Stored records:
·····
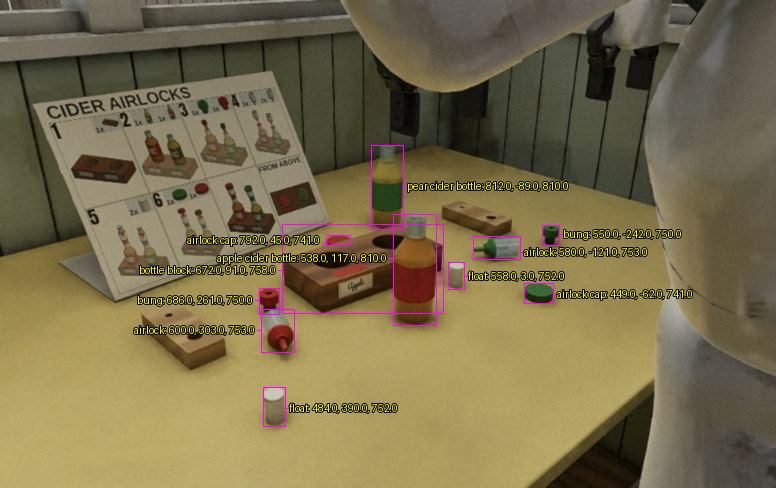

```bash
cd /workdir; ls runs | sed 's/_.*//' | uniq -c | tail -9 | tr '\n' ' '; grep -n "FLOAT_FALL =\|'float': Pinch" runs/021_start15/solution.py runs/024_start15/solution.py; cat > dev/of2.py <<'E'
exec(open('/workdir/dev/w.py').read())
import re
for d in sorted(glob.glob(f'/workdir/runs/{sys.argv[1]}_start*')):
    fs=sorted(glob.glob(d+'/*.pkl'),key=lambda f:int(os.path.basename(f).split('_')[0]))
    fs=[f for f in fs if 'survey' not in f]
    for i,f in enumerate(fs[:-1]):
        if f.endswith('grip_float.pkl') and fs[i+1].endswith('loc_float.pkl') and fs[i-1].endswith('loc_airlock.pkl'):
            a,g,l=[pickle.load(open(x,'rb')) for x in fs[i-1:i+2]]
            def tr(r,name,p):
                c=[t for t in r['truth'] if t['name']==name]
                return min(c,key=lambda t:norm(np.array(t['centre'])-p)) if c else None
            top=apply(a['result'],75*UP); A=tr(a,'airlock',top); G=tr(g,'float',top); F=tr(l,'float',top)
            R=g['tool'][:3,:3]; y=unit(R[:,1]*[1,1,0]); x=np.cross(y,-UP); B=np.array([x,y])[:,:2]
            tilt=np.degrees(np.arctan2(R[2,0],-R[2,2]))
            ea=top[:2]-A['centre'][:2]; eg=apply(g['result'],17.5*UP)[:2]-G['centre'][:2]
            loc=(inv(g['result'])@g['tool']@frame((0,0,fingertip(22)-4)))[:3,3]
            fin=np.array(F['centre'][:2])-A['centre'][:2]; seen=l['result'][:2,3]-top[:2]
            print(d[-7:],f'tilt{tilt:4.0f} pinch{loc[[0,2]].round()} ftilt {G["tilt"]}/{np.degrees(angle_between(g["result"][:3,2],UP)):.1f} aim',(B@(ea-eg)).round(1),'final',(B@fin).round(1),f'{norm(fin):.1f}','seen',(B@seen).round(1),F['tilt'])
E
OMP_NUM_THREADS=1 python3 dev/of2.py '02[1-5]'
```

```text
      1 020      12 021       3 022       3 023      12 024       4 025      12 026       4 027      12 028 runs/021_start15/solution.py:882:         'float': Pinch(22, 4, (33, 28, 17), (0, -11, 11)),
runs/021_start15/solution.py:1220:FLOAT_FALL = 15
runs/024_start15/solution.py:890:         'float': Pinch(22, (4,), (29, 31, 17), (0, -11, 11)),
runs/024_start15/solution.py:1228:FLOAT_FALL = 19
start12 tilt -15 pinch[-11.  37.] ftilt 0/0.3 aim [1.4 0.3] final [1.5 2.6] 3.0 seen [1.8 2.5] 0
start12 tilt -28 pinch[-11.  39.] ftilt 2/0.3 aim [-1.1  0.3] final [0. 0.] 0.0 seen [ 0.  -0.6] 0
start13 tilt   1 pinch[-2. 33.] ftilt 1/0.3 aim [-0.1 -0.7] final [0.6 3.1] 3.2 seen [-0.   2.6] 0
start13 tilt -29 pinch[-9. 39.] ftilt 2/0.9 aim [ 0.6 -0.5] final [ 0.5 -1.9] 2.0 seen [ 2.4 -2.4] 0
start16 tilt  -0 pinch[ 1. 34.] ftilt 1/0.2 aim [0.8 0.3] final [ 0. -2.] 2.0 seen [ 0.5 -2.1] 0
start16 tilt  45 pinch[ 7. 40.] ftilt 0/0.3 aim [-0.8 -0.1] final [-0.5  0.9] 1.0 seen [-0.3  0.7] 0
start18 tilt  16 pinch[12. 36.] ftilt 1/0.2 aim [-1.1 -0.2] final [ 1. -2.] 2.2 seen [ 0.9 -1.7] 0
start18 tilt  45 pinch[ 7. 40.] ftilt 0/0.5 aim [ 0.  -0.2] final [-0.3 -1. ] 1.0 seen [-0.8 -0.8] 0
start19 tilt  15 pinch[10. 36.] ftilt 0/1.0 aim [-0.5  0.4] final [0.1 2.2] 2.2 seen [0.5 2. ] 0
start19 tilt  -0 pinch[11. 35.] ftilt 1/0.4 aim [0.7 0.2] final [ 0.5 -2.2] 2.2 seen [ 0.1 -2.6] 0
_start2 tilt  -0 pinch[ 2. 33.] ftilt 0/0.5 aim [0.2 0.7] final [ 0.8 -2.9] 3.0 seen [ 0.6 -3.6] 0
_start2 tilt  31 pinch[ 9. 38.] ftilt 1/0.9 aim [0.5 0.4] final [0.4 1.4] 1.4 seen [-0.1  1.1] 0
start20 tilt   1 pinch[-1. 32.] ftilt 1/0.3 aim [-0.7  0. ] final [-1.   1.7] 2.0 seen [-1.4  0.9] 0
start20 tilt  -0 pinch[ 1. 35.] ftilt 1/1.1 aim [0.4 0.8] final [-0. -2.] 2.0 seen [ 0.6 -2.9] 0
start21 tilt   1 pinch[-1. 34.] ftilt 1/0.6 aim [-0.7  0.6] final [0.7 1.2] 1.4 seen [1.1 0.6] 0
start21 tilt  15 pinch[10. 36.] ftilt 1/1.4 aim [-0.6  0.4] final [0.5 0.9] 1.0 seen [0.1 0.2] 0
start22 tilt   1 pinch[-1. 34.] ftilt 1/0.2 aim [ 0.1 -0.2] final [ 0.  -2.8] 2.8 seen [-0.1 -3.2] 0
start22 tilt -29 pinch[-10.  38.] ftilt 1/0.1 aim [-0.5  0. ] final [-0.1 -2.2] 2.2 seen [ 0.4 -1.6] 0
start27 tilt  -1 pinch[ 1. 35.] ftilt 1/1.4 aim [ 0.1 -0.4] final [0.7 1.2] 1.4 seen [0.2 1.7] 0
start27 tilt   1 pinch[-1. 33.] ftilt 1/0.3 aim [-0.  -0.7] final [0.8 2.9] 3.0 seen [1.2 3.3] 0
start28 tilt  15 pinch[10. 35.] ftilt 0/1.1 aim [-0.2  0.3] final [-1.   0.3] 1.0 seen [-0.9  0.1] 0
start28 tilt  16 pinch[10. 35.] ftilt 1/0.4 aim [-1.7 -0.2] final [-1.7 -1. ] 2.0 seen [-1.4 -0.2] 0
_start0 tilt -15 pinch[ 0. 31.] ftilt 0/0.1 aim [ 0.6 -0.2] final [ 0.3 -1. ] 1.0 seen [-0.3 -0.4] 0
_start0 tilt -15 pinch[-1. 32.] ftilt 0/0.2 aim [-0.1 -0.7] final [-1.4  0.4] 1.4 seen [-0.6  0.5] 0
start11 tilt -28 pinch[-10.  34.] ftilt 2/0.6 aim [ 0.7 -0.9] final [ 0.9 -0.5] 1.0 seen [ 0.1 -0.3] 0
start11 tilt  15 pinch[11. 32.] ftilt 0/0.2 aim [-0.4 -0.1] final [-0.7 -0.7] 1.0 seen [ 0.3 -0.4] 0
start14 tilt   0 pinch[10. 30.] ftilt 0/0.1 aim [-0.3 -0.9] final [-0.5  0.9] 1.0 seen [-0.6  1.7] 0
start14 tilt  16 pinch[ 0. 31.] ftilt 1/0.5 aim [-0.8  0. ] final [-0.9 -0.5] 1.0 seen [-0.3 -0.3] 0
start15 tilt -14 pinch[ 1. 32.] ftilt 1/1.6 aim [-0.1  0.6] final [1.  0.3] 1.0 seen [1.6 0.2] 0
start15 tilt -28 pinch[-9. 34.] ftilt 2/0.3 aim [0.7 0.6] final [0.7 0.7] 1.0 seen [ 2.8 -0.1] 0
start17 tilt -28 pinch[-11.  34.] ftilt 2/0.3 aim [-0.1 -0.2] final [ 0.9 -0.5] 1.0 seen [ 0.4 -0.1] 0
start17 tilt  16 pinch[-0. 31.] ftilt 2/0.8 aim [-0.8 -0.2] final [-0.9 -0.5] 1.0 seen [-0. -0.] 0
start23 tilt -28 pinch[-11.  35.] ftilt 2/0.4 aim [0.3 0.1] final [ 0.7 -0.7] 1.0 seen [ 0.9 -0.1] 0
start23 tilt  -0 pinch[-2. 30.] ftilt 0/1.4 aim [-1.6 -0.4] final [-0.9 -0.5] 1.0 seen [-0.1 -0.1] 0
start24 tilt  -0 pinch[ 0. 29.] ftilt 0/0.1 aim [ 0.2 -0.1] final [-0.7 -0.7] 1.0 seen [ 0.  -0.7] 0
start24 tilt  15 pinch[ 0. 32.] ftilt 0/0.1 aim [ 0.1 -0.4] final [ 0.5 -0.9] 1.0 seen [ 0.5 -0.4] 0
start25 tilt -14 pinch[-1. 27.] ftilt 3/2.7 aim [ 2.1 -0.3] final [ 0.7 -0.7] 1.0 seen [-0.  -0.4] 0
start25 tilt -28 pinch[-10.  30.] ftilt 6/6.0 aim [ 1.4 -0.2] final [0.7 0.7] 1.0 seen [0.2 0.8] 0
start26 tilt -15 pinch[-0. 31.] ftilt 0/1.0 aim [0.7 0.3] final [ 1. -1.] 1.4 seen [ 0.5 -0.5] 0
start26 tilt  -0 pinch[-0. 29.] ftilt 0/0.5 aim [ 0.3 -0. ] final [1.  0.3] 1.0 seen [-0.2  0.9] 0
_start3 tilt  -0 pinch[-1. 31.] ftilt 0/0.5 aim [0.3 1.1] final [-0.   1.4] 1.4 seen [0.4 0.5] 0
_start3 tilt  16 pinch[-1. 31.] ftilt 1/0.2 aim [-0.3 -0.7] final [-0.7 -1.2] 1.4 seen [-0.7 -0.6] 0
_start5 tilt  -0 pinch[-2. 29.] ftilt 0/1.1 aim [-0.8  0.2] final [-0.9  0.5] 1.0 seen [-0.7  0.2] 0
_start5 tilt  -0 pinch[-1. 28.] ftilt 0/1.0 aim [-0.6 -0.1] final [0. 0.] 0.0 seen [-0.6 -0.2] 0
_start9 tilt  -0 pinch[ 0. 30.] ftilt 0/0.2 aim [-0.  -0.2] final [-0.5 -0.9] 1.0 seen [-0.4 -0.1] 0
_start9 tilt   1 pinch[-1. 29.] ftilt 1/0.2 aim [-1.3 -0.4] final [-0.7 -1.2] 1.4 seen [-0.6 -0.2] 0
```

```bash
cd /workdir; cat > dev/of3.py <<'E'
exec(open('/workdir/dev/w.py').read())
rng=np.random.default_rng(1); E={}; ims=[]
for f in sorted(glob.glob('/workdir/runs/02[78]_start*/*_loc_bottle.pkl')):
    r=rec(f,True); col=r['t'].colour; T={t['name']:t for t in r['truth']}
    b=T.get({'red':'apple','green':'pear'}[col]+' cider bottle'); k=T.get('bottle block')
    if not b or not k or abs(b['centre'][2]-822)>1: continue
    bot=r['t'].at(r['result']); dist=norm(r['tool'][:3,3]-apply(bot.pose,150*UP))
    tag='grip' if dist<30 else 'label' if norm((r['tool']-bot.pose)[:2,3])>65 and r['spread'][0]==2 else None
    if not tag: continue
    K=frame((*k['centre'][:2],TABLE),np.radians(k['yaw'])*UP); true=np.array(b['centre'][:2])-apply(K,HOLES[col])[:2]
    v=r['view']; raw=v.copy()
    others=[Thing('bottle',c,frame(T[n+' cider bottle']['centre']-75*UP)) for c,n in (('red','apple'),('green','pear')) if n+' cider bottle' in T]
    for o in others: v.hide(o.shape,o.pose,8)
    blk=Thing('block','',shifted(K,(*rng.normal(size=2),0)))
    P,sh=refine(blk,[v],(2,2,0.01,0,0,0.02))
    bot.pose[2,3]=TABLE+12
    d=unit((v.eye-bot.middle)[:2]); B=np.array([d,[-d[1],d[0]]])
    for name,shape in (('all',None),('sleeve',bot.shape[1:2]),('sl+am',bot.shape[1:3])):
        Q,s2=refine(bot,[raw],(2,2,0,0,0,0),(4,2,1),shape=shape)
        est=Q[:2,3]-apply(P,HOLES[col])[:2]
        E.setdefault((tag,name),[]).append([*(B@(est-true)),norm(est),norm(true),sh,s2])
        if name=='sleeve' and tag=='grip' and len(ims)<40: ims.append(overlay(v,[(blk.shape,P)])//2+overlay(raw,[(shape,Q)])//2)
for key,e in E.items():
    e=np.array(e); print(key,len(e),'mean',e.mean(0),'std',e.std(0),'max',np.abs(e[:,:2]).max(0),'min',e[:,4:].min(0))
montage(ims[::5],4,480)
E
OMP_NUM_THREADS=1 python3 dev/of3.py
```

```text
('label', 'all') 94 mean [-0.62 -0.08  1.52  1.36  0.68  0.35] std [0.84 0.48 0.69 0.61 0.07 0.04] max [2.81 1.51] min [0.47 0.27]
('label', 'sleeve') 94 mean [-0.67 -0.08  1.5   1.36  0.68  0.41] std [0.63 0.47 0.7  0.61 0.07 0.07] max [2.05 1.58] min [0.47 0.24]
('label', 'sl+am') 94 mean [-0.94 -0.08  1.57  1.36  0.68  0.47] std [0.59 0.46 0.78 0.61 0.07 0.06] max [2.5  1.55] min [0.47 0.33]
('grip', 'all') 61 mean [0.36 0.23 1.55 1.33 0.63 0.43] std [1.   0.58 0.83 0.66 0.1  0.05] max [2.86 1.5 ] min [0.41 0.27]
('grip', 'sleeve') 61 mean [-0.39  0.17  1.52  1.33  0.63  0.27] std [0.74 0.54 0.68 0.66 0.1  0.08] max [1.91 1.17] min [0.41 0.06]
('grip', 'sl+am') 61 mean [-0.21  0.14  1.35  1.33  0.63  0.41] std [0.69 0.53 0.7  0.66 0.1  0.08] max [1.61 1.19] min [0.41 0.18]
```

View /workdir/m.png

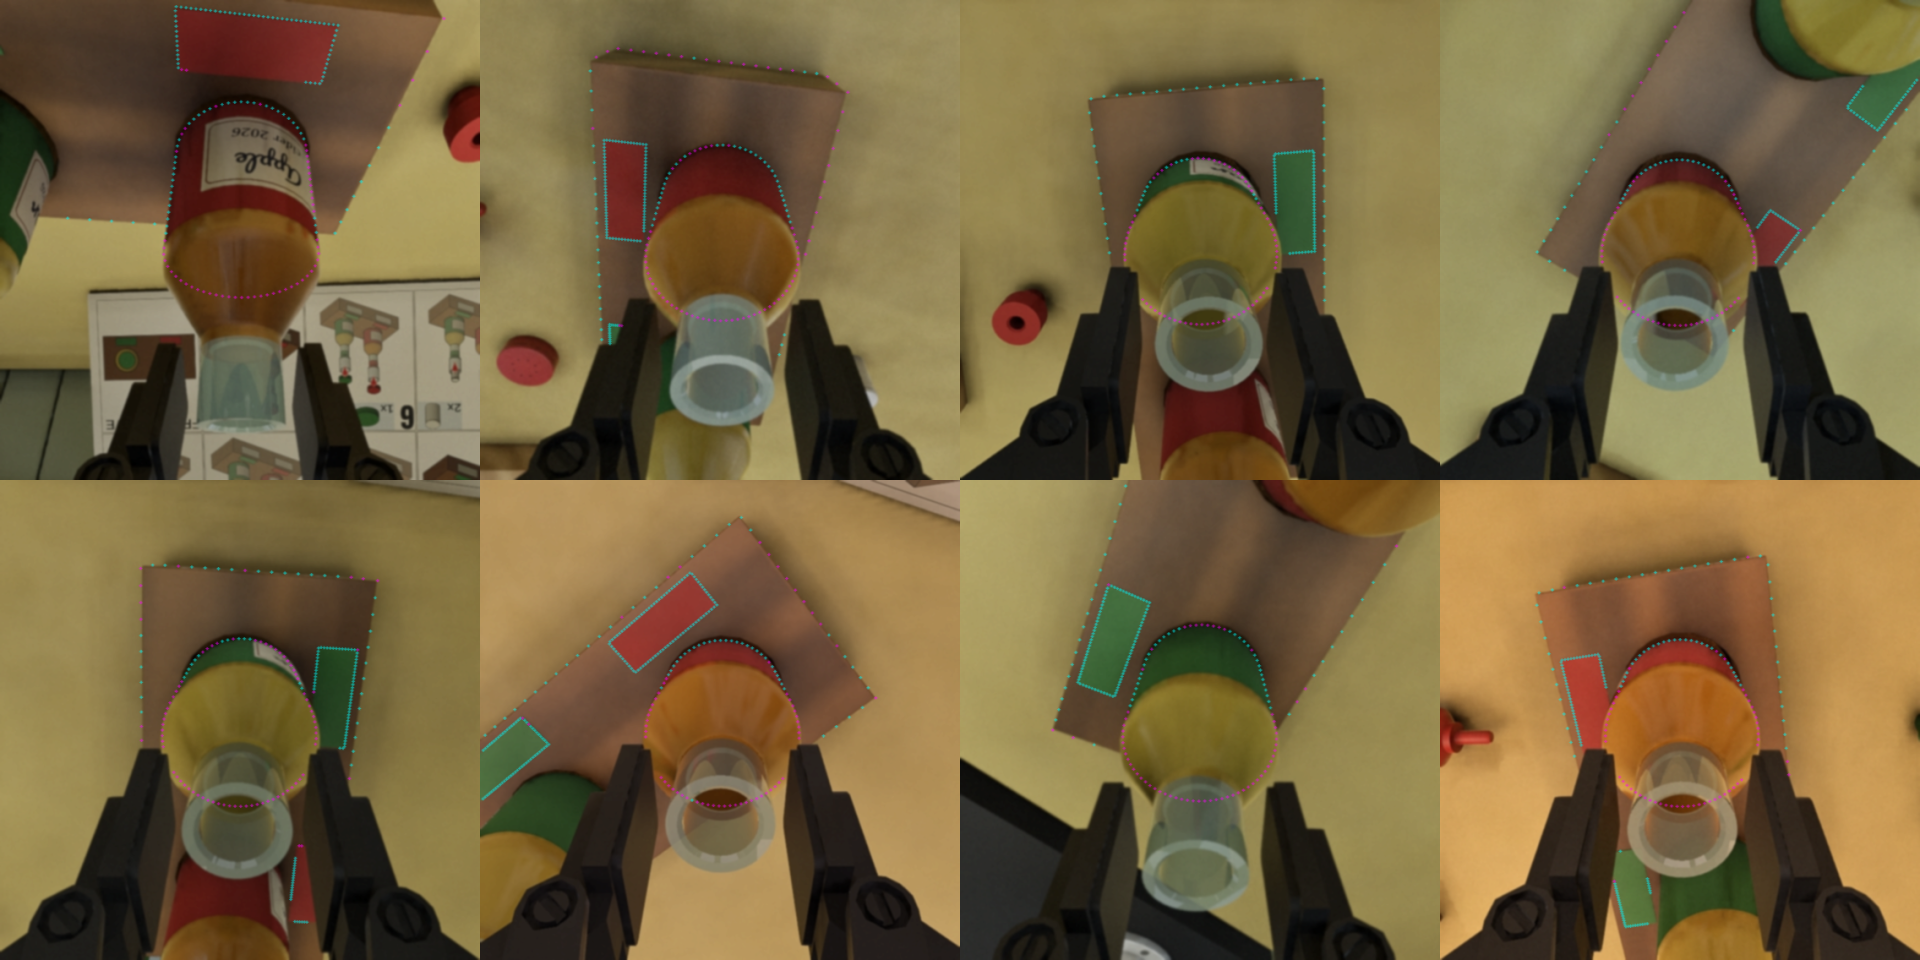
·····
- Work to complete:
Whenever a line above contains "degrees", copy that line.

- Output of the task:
            tilt=np.degrees(np.arctan2(R[2,0],-R[2,2]))
            print(d[-7:],f'tilt{tilt:4.0f} pinch{loc[[0,2]].round()} ftilt {G["tilt"]}/{np.degrees(angle_between(g["result"][:3,2],UP)):.1f} aim',(B@(ea-eg)).round(1),'final',(B@fin).round(1),f'{norm(fin):.1f}','seen',(B@seen).round(1),F['tilt'])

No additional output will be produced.